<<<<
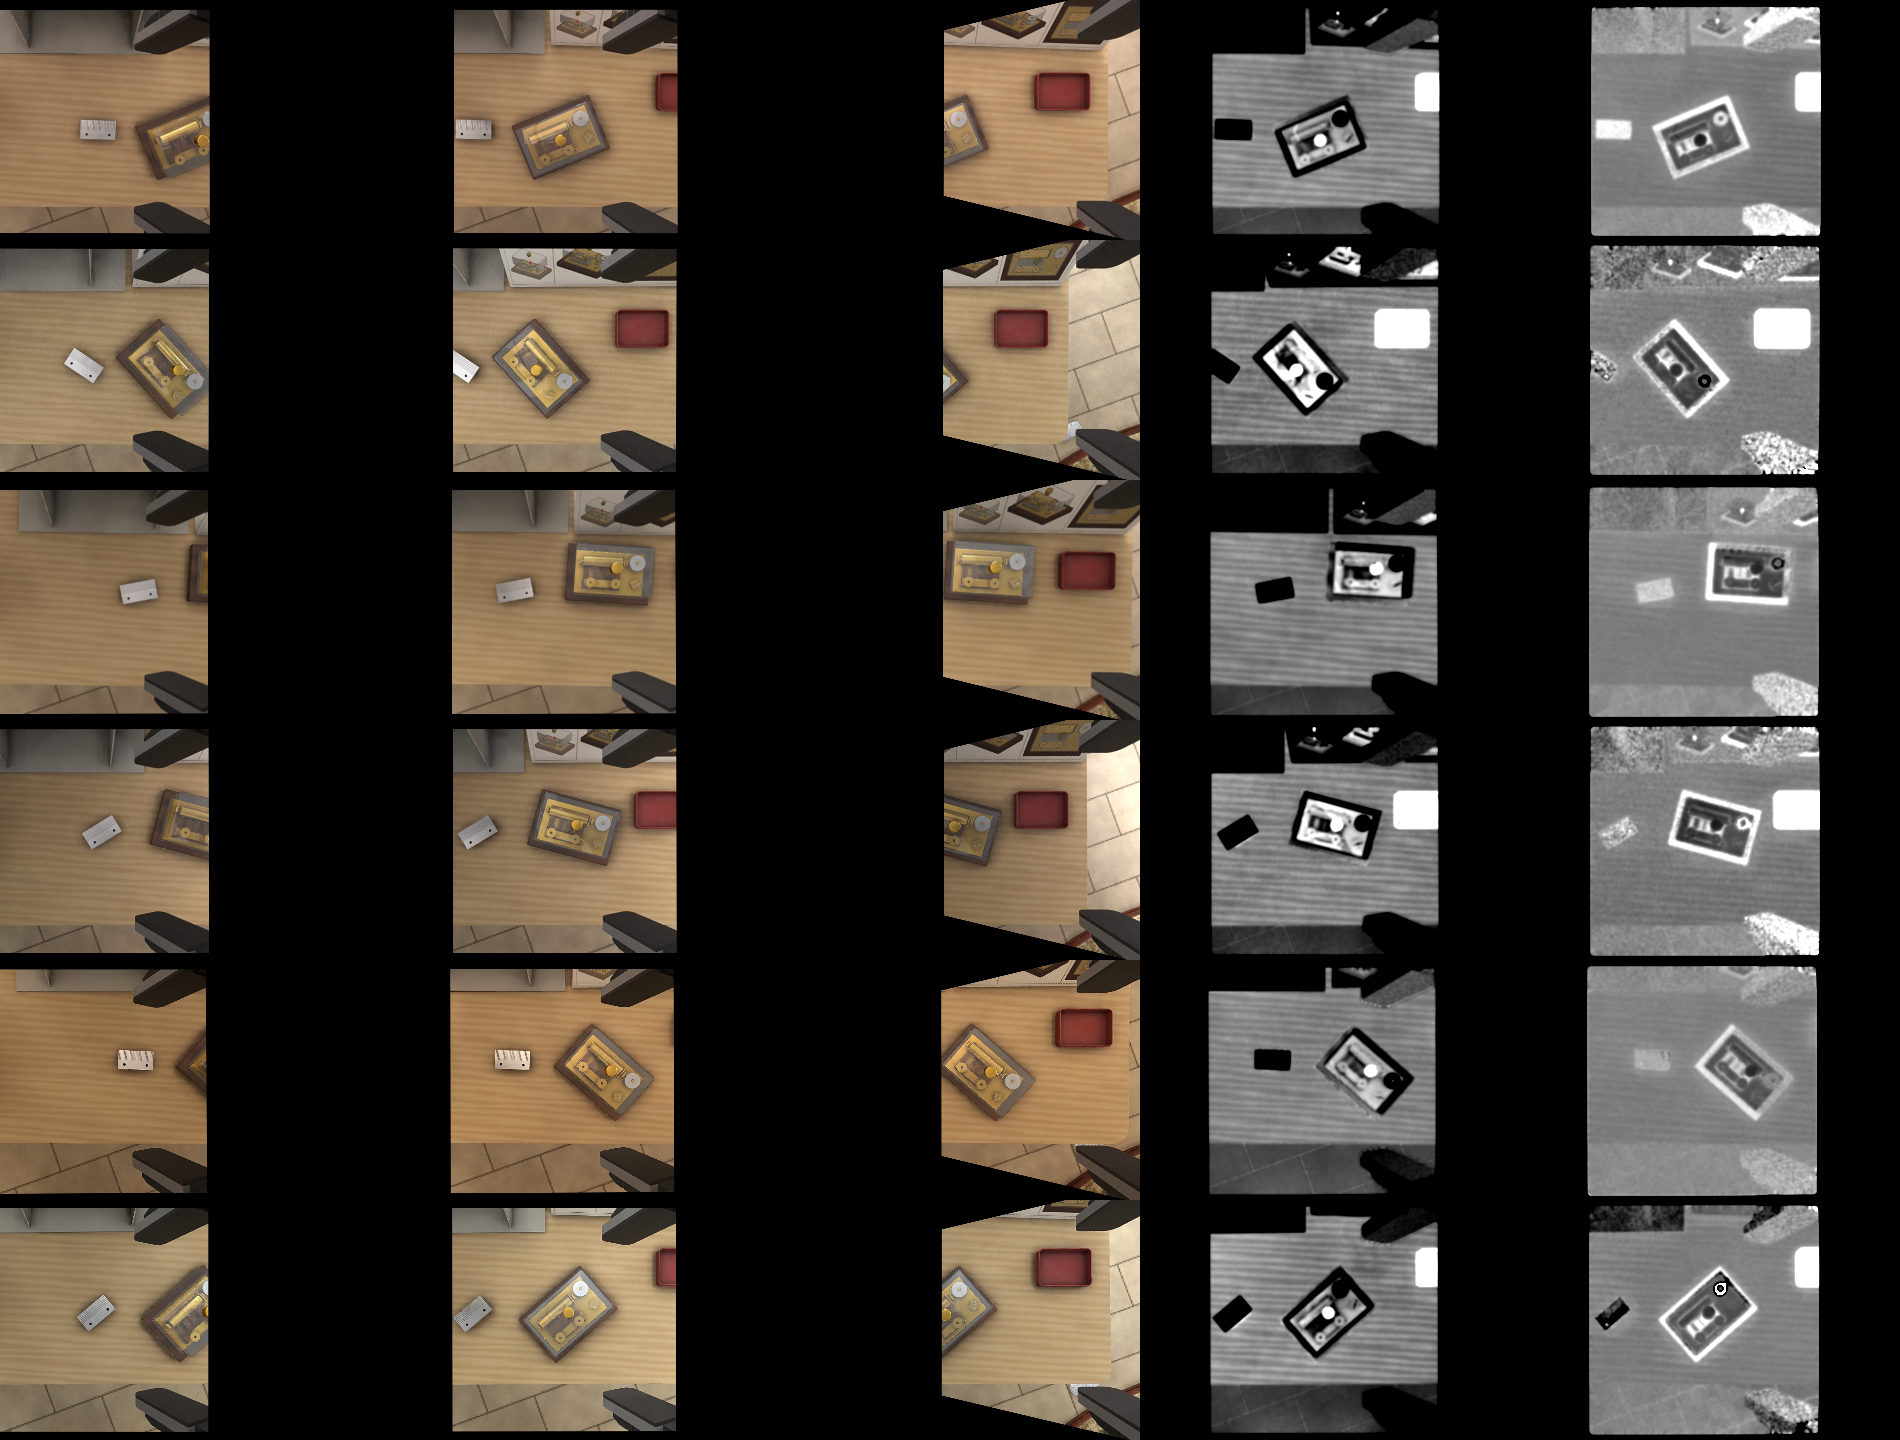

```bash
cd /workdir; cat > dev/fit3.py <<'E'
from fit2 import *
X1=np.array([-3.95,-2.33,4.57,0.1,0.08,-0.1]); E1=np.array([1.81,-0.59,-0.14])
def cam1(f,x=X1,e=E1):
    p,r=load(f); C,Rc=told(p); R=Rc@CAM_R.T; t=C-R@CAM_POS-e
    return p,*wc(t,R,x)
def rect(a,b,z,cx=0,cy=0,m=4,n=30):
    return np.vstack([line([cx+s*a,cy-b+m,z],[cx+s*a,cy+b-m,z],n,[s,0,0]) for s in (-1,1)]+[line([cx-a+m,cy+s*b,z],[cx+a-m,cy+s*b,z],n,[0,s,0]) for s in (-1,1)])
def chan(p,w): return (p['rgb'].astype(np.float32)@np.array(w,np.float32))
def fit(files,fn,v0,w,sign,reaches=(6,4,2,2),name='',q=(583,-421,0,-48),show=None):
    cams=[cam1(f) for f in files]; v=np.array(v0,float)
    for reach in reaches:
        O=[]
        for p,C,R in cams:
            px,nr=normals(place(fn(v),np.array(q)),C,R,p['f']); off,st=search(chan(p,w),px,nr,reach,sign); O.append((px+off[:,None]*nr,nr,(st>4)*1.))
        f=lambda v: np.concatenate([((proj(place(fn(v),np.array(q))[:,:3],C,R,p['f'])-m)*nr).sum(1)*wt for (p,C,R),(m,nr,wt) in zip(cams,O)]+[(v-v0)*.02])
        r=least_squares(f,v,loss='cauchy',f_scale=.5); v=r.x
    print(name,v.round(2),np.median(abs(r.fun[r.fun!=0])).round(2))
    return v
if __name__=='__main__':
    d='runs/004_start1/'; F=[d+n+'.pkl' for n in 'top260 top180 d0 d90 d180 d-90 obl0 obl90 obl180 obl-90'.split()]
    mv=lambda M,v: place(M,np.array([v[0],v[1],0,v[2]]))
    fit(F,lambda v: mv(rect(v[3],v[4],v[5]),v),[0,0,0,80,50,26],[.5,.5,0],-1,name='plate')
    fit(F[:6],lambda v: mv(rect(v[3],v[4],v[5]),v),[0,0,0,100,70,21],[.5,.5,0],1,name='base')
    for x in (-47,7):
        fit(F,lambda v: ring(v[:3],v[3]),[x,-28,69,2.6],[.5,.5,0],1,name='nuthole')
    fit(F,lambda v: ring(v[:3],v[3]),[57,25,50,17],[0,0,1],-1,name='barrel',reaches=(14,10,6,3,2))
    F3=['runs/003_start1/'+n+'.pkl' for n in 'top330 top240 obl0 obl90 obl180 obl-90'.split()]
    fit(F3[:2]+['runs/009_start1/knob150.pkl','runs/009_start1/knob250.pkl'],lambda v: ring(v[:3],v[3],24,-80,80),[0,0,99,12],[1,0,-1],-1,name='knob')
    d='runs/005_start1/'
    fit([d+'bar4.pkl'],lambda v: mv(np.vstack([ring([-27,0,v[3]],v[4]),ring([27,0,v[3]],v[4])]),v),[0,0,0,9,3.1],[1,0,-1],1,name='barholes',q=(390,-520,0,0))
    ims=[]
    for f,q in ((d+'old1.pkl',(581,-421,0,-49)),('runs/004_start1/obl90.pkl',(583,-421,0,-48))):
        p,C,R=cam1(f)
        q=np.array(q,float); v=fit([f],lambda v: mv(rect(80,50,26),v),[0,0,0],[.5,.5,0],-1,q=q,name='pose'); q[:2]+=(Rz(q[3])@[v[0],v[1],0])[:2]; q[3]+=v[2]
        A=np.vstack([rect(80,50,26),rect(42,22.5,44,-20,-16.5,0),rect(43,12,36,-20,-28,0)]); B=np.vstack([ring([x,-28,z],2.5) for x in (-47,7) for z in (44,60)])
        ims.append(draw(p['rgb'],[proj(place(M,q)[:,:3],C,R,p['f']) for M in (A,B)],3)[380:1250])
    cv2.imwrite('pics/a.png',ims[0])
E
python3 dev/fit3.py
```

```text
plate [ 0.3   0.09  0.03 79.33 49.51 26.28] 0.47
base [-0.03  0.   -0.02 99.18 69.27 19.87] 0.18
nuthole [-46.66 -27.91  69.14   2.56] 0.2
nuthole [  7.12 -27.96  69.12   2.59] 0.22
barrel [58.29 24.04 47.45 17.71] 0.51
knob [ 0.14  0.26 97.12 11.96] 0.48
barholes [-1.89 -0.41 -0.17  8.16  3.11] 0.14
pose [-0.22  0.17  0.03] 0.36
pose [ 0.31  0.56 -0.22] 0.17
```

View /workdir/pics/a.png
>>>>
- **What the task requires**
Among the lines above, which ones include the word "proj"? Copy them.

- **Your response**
        f=lambda v: np.concatenate([((proj(place(fn(v),np.array(q))[:,:3],C,R,p['f'])-m)*nr).sum(1)*wt for (p,C,R),(m,nr,wt) in zip(cams,O)]+[(v-v0)*.02])
        ims.append(draw(p['rgb'],[proj(place(M,q)[:,:3],C,R,p['f']) for M in (A,B)],3)[380:1250])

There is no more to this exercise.